Наконец, быть может смешили публику демонстративные «выходы» тенора к рампе во всех тех случаях, когда он брал высокую «трудную» ноту? Но, во-первых, гротеск исполнения доходил здесь до столь невероятной грубости, что просто не хватает духу обвинять публику в явно ребяческом вкусе, а во-вторых, принципиально, разве устремление к рампе артиста, не столь гротескное, может быть принято в театре за недопустимый аллюр! И разве такие доки, как Георг Фукс, например, не правы, вопрошая, «правильно ли бороться с этим стремлением артиста вперед, вытекающим из самой сущности сценического творчества» и, наоборот, не правильнее ли, «если в силу внутренней драматической необходимости исполнение актеров {79} стремится к рельефу, это стремление удовлетворять». Иначе в чем же художественно-утилитарная заслуга просцениума в строго, а стало быть, и всестороннее обдуманном строении мюнхенского Künstlertheater{209}?!
Я знаю, что вы скажете: она смеялась над карикатурой, над шаржем, над пародией.
Увы, отвечу я, «Вампука» как карикатура возбуждала смех только в незначительном меньшинстве. — У нас не понимают карикатуры как таковой, не ценят и не восхищаются талантливой карикатурой. Не меньший успех, чем талантливый «Сатирикон», имел бездарный «Будильник»{210}.
Нет! Если вы прочтете и прослушаете все то, что писалось и говорилось о «Вампуке», вы придете к заключению, что публика на представлении сей доблестной пародии смеялась не над чем другим, как над условностью итальянской оперы.
Публика, которая до сих пор не доросла до понимания Вагнера, хотя бы первого периода его творчества{211}, и по-марктвеновски (сиречь по-мужицки) рассуждает о величайшем гении, — публика, которая ошикала в свое время творца «Руслана и Людмилы»{212}, которая 50 лет не признавала у нас Шумана, оставила скончаться в неизвестности Мусоргского, позволяла себе вместе с Кюи непозволительные выходки по адресу Чайковского{213} и не сумела собраться в достаточном количестве на похороны Римского-Корсакова, — эта «публика» теперь смеялась гомерическим смехом над условностью той итальянщины, которая ее так долго отрывала от будничных дрязг, даря светом и теплом их серые, холодеющие души!
Я не стану защищать отжившую итальянщину, но и не стану издеваться над ней, как не стану тешиться, безобразно-неблагодарный, над славными когда-то стариками, тешиться только потому, что время лишило их обаяния красоты и юности, сделало их слишком известными, выдало все их слабости и немощи.

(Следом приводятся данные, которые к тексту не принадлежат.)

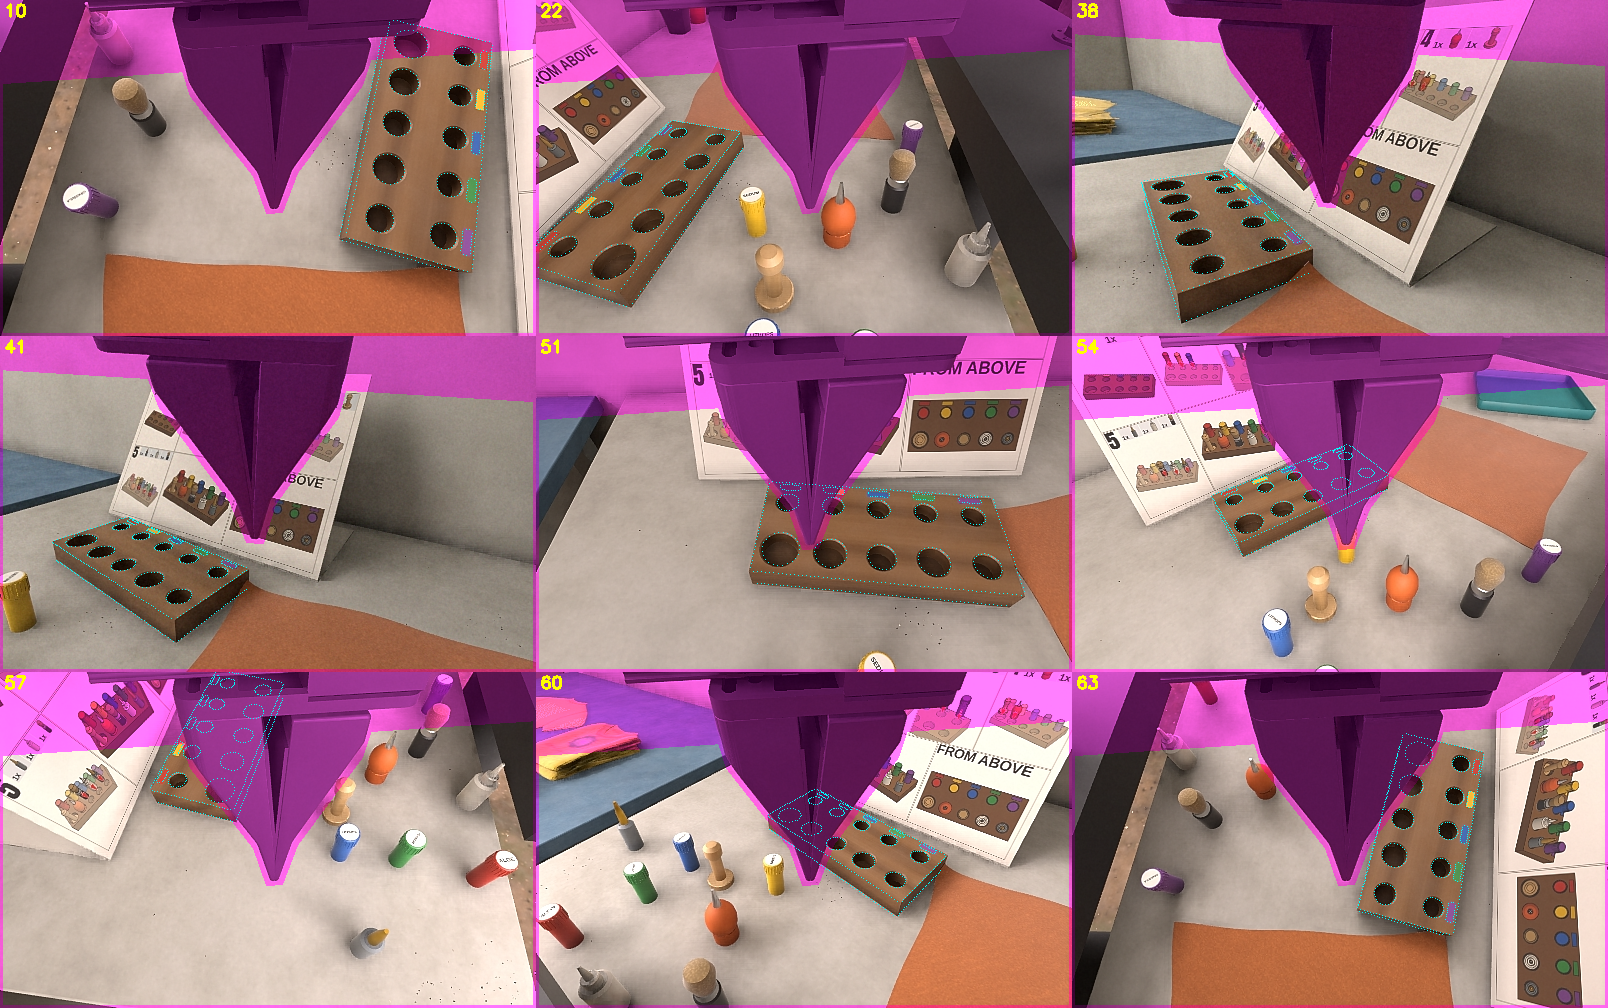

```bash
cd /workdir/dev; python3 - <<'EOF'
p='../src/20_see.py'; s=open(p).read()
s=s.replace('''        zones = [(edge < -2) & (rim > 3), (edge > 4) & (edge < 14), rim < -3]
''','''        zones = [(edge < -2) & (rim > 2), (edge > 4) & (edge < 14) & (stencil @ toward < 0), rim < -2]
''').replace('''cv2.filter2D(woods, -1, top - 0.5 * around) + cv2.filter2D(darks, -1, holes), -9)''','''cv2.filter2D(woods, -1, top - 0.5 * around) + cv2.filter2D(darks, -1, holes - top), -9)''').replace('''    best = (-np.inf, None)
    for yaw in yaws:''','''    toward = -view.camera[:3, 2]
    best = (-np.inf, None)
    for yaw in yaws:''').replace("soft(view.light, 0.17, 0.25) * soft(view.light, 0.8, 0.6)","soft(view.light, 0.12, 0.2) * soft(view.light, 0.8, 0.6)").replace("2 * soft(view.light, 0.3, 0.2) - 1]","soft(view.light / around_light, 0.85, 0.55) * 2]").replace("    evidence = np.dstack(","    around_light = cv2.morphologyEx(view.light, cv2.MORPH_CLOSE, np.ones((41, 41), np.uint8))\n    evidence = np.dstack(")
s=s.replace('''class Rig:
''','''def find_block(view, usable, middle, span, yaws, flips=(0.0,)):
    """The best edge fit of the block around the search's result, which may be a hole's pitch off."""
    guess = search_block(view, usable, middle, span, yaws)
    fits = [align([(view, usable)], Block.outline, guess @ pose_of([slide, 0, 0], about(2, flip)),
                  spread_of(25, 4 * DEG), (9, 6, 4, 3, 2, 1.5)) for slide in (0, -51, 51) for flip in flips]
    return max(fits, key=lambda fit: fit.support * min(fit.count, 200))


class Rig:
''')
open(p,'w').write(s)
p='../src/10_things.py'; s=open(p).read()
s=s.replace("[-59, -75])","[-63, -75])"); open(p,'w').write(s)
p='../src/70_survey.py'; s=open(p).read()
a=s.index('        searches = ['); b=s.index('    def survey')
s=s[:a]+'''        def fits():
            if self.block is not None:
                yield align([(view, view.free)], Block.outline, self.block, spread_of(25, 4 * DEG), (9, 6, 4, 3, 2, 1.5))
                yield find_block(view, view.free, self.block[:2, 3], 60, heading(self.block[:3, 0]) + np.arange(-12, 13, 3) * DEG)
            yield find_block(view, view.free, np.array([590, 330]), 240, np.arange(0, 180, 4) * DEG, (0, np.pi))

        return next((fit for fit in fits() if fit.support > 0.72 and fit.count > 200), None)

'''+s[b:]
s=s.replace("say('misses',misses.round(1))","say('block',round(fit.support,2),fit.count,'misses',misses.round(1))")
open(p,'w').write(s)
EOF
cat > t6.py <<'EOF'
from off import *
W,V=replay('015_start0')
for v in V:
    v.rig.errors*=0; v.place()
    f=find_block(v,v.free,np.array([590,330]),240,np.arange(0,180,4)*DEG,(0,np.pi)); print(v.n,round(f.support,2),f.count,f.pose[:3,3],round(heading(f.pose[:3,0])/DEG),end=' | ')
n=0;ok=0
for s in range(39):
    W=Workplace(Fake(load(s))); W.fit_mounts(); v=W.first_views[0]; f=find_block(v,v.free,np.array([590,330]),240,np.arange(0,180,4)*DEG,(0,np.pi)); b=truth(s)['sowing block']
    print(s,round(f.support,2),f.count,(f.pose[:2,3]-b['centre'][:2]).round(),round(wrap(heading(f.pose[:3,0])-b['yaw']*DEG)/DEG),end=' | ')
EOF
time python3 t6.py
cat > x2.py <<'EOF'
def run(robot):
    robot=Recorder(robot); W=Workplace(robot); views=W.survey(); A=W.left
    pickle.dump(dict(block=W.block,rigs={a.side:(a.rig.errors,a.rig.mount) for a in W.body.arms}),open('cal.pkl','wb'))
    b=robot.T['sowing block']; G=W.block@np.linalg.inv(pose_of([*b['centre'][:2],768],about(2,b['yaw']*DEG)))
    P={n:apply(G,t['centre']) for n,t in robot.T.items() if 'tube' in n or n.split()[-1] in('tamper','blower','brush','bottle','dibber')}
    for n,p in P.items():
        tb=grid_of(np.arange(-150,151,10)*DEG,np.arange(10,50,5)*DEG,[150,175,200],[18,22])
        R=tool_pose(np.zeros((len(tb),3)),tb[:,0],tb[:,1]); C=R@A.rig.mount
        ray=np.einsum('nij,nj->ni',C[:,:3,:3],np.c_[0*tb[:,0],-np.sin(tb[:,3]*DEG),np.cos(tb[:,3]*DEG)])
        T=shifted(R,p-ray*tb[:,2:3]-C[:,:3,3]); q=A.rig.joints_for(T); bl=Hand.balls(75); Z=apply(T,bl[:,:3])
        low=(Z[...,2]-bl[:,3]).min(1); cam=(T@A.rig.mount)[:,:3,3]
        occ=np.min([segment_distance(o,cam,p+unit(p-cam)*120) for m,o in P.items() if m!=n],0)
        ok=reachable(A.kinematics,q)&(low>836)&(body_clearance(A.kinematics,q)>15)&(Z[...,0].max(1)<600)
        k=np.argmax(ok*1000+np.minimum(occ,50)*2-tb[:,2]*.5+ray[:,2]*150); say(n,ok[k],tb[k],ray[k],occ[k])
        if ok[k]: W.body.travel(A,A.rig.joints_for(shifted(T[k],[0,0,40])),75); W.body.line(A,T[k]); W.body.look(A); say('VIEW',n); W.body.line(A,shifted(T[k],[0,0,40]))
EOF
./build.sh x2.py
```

И если это уже труп, то тем менее я нахожу место издевке, издевке над этим бедным телом, в котором, как-никак, а долго, очень долго жила какая-то художественная правда, та правда настоящего искусства, без которой тело не могло бы стать жизнеспособным. Теперь оно умерло, потому что все смертно в этой жизни, и сами истины, по уверению «доктора Штокмана», не живут мафусаилов век.
Снимите шапку у трупа вашей бывшей возлюбленной, если ваша душа еще не в плену у Грядущего Хама{214}!
Сегодня «они» смеялись над условностью итальянщины, завтра «они» будут смеяться над тем, что в опере поют, а не разговаривают, говорят стихами, а не по-обывательски. Послезавтра «они» будут умирать со смеху, что нет на сцене четвертой стены, а скоро с легким сердцем и вовсе выбросят сценическое искусство за борт своего рационально построенного (о! как рационально построенного) корабля.
Этим людям не нужно искусство! Оно их мучит, оно поет им о чем-то безвозвратно для них потерянном, недостижимом, и даже Золя, натуралистический Золя, не так способен их увлечь, как его чучело, — грубое чучело, которое орда безмозглых в дни «L’Affaire»{215} носила по {80} Парижу с неприличными песнями, улюлюканьем апашей и визгом проституток.
Я забывался на «Вампуке». Мне нравятся карикатуры. Я понимаю шутки.
На юге говорят, что женщине с красивыми зубами все кажется смешным. И карикатурист подобен ей: обладая счастливым даром художника-гиперболиста, он все готов представить нам смешным. И он желанен среди тех, кто может смеяться над самой душой карикатуры, а не над душой предмета, карикатурой искажаемой, раз этот предмет, эта душа важны и дороги нам. Словом, будь я правителем в Центральной Африке, я не позволил бы распространять среди дикарей карикатуры на христианских миссионеров. Я подождал бы с разрешением, пока они отучатся от людоедства.